Depression vs The Gym
I should work out. I don’t want to work out. I didn’t work out. Guess I’m just a failure.
Ever had that internal dialogue? Me too. There are so many medical studies, news articles, and fitness influencers that tell us how important exercise is for mental health. Can’t dispute the science, but there is a real gap between knowing and doing. How do we get past that overwhelming lack of motivation, and help the depressed self get up and move?
Real talk: I was diagnosed with major depressive disorder as a teenager. Depression has been an unwanted companion as long as I can remember, and I’m well acquainted with its equally negative view of me. It likes to tell me all of my failings, and tries to convince me that trying will most likely have disappointing results, so why bother? This isn’t a pity party, just a reality that many other people live with too. Cheers if you’re part of that super cool club!

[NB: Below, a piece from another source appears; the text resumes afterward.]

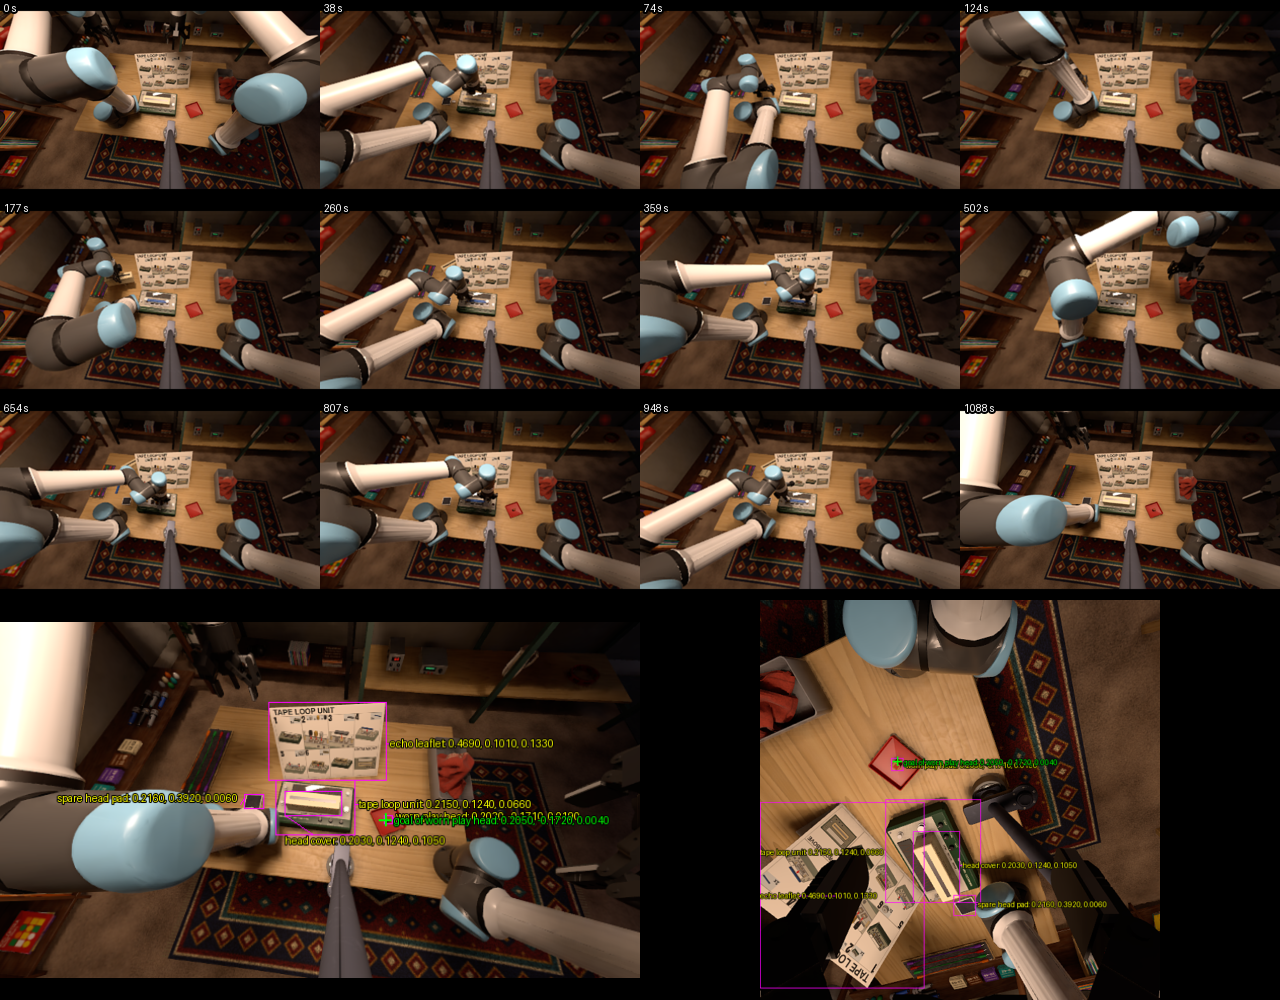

I chose to train people in physical wellness for a living, but there some days when what I’m teaching is just as much for me as for my client. Here are 3 things I teach my clients to overcome lack of motivation, and often use myself:
Have a back up plan
We write up our exercise plan in a bright moment of motivation. Just making that plan gives us a rush of good feelings, a sense of accomplishment based on the potential achievement. But then…the day comes to implement said plan, and our motivation has left the building. That high intensity workout you were going to do now sounds about as fun as getting a colonoscopy. You get the dreaded depression freeze, spending the rest of your day putting off the workout while also being distracted by how much you don’t want to do the workout. (It’s the worst, I hate those days.)
Give yourself a break! Have a back up plan that feels more doable. You’re more likely to do at least some healthy movement if you have a simpler alternative, and it will give you a much needed win. Take a restful walk, do a gentle and refreshing Pilates video, or even do an abbreviated version of your original plan. Some movement is always better than none!
Make a weekly checklist
We make lists for everything from groceries to playlists. Why not do the same for exercise?
I like to have a printed checklist of exercises I want to accomplish each week. Some days I will blast through several in one stellar session, other days I will only check off a couple things. Having a set goal keeps me focused, but having flexibility in how I reach it gives me the grace to be kind to myself on tough brain days.
Accept that some days will simply be hard
I wish I could say the two ideas above will always make it easier, but for the clinically depressed, sometimes it will just be hard. I have learned that when we become an observer to our thoughts and feelings, we connect that they are only thoughts and feelings, not facts. Your brain may say you’re worthless, everything is pointless, why even bother, but at the end of the day, those are just thoughts. Even in the midst of particularly dark moments, we always have a degree of choice in what we do or don’t do. While it’s important to be kind to our inner self, and make adjustments as necessary, it’s also important to learn how to do at least a small thing even when it’s hard. Give yourself the win, it can make all the difference.
I’m certainly not trivializing how severe depression can be, or putting blame on a person who didn’t work out because they couldn’t fight those negative thoughts. What I am saying, as someone who actively fights with this form of mental illness, is that I know the only way out is through. Learn to accept the really hard days as simply a hard day, be an observer, and build tolerance for those moments by not giving up on your physical health.
I promise these techniques do work, and will help you start to regain control. The best part is that it’s a win-win, because caring for the body inevitably takes care of the mind also. Keep on fighting friends, and please tell me if you find any of these ideas helpful for yourself, or have any other helpful hints!